Frédéric Leroux - C'est très simple, les thématiques gagnantes des années précrise - les pays émergents et les matières premières - vont garder le leadership. A côté des matières premières, l'or est une couverture formidable contre le risque de déflation et contre l'hyperinflation.
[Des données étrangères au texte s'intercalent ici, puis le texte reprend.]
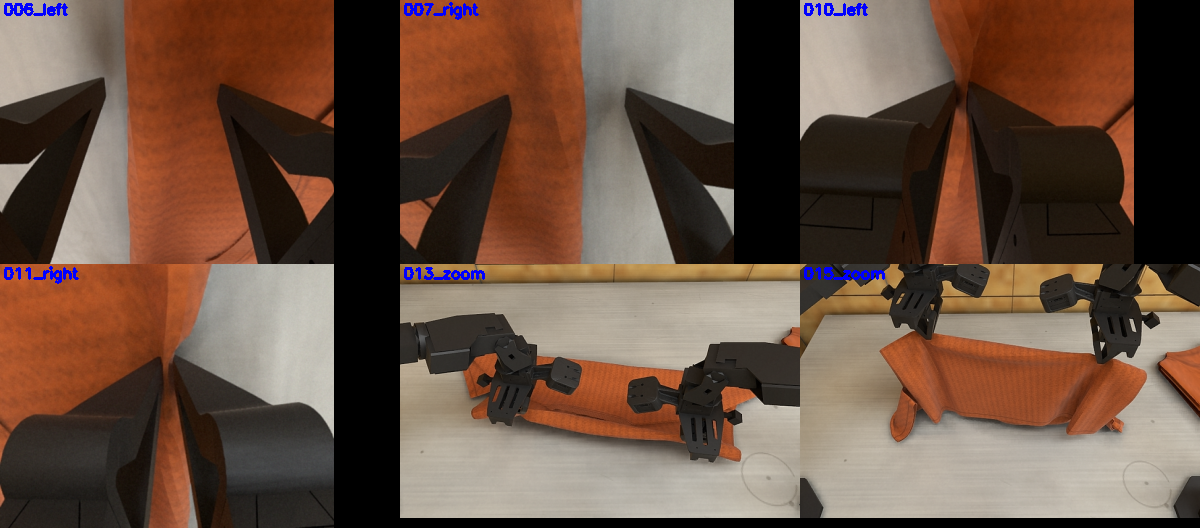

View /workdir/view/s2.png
Didier Borowski - Sur l'or, il faut distinguer la matière première physique et les valeurs aurifères qui ont une bonne attractivité. Concernant les classes d'actifs, je tiens à revenir sur la dichotomie entre court terme et moyen/long terme. Sur un horizon de placement à 6-18 mois, il faut être très prudent parce que les mouvements ont été particulièrement marqués sur la période récente. Jusqu'à récemment, il y avait des évolutions à jouer à la fois du côté des marchés obligataires et des marchés actions. Cela est moins vrai dans la période de transition dans laquelle nous sommes. Sur le moyen et long terme, regarder les rentabilités passées des dix à quinze dernières années pour anticiper celles des dix à quinze prochaines serait une grossière erreur. On entrera dans un univers plus inflationniste, davantage tiré par les pays émergents et moins par l'économie américaine. Il y a donc de vraies thématiques d'investissement pour le long terme, qui plaident pour une allocation relative favorable aux actifs aujourd'hui jugés risqués. A plus court terme, les investisseurs peuvent certes nourrir des espoirs de gains, mais s'il y a bien une chose que la crise nous a rappelé, c'est qu'il n'y avait pas de rendement sans risque.
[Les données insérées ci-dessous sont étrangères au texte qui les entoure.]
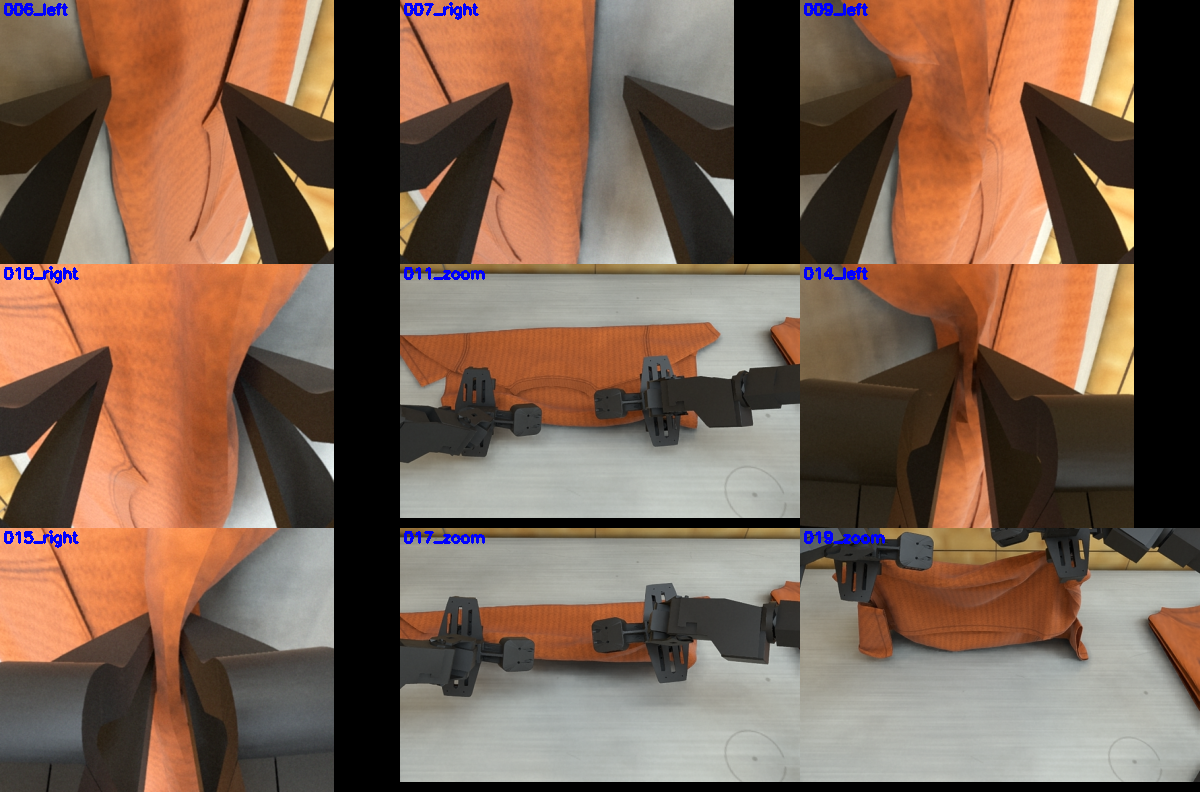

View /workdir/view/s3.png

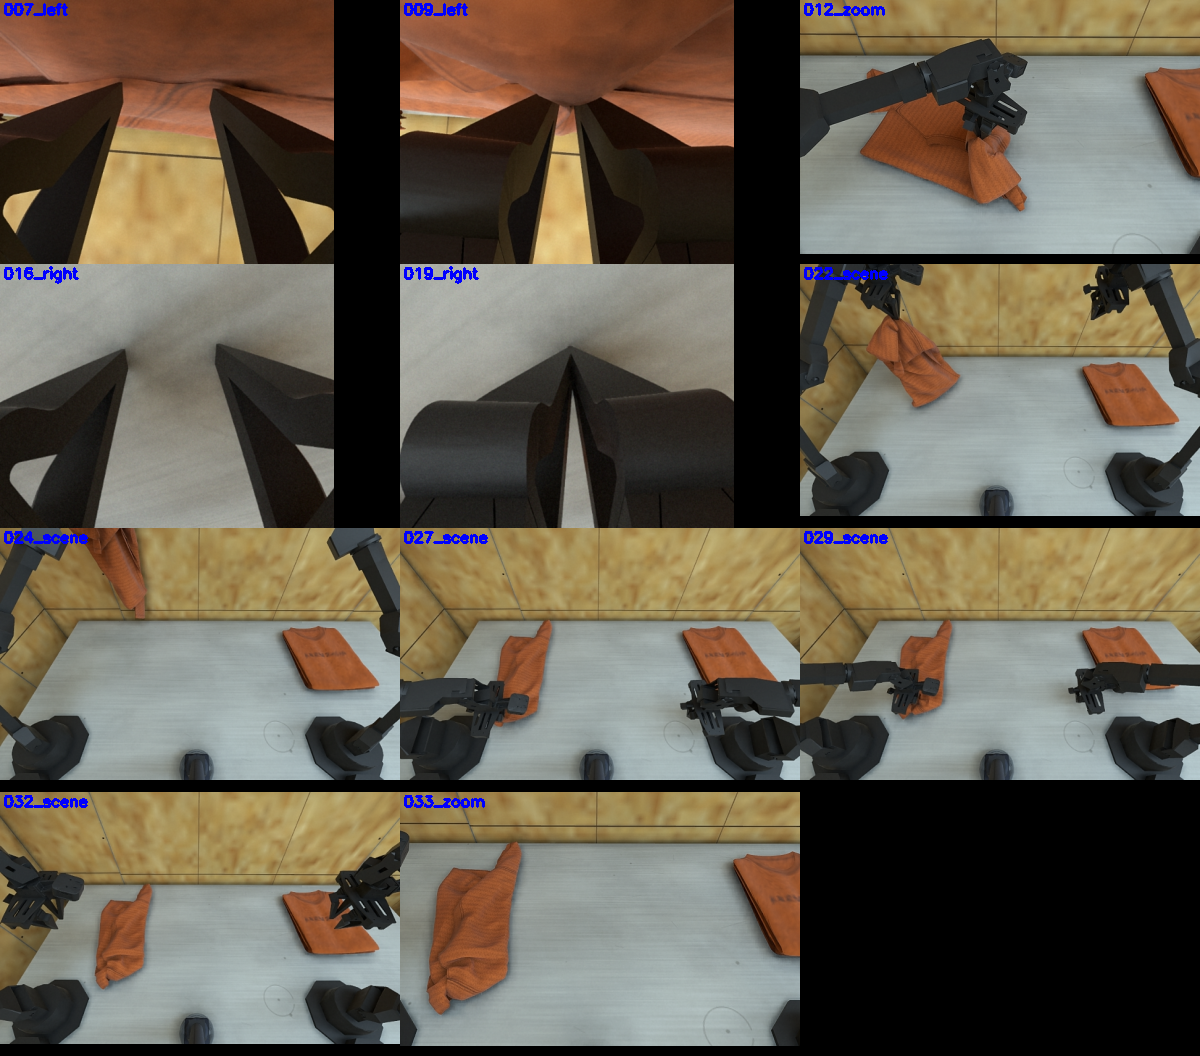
Franck Nicolas - Nous nous sommes toujours positionnés sur un portefeuille de reprise, favorable aux actions, quoique modérément, aux secteurs cycliques, aux émergents et favorable au crédit. Sans prédire un krach pour autant, nous sommes encore pour l'instant sous-pondérés sur les obligations d'Etat et sur le dollar. A court terme, nous remarquons que le marché manque un peu de ressort à l'heure actuelle. On pourrait très bien connaître une consolidation. Mais prudence, car les niveaux de «market cap» aujourd'hui sont ceux de fin 2003-début 2004 avec un PIB attendu sur 2010-2011, qui est plutôt celui des années 2006-2007. Il y a encore un petit potentiel d'extension des multiples sur les marchés, ne serait-ce que parce que les investisseurs peuvent décider qu'ils ont déjà pris du retard et n'ont pas investi au bon moment. Aujourd'hui, il y a beaucoup d'investisseurs qui courent après le marché. Cela peut amener encore de nombreux flux entrants sur le marché. Le pilotage court terme reste extrêmement délicat parce que le marché a beaucoup monté.
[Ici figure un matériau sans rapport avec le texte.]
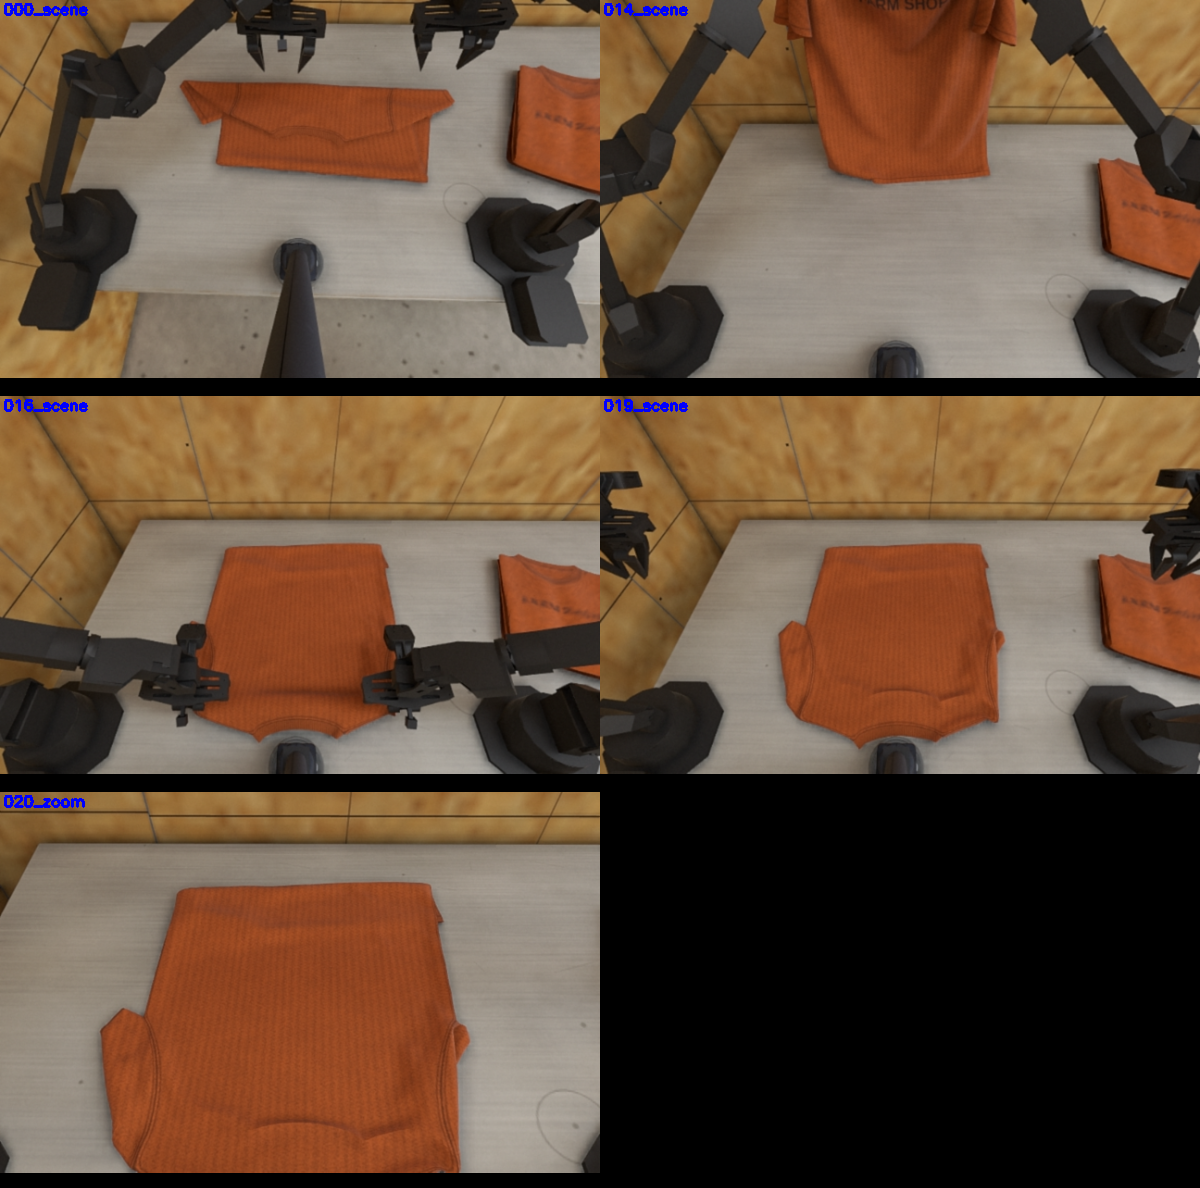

Philippe Troesch - C'est la même chose mais avec une surexposition sur les marches émergents. Cela marche assez bien. Si j'étais investisseur institutionnel, je commencerais à regarder l'immobilier, ce qu'il faut faire en bas de cycle. Il y a des opportunités. Il y a un certain nombre d'investisseurs institutionnels qui commencent à regarder ce marché.. Reste la grande question de savoir quel est le meilleur produit entre l'or et le pétrole. Quand on en parle à un Américain, il dira le pétrole ; en Europe, on a tendance à dire l'or. Et moi, c'est vrai, je travaille dans une banque suisse. Les Suisses sont attachés à l'or. Mais je n'ai pas de réponse entre l'or noir et l'or jaune.